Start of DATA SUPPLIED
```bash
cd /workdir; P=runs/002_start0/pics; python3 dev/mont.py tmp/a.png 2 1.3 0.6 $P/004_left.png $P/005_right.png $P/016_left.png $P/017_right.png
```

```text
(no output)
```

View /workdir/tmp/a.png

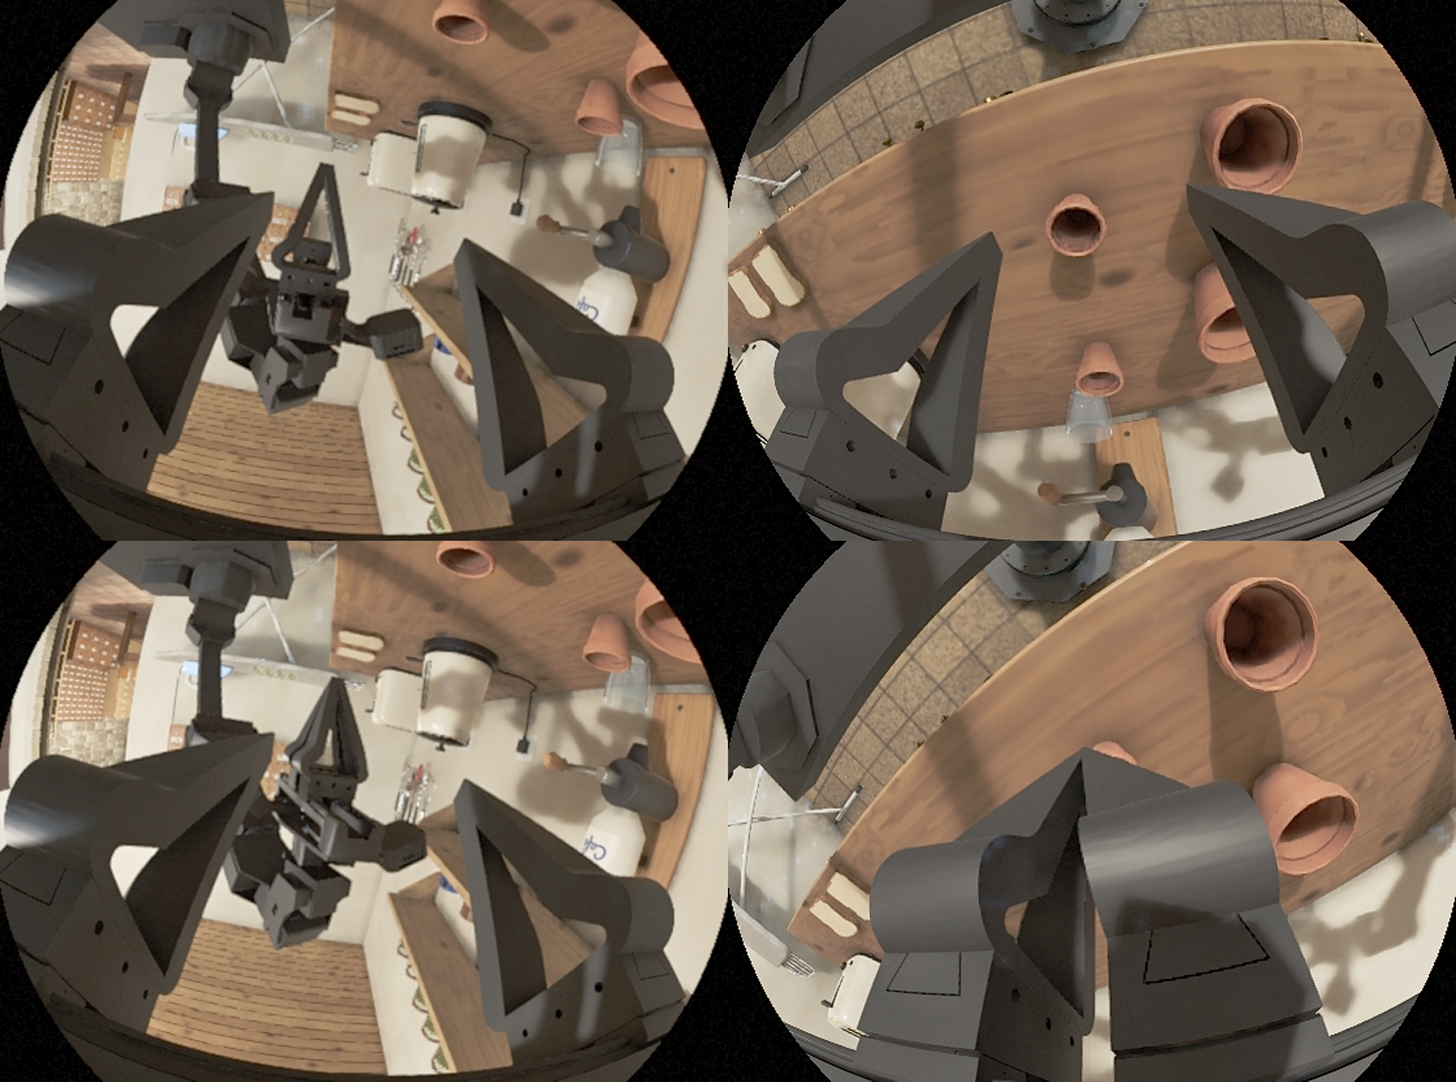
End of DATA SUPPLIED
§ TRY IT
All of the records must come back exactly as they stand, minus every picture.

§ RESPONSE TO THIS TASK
```bash
cd /workdir; P=runs/002_start0/pics; python3 dev/mont.py tmp/a.png 2 1.3 0.6 $P/004_left.png $P/005_right.png $P/016_left.png $P/017_right.png
```

```text
(no output)
```

View /workdir/tmp/a.png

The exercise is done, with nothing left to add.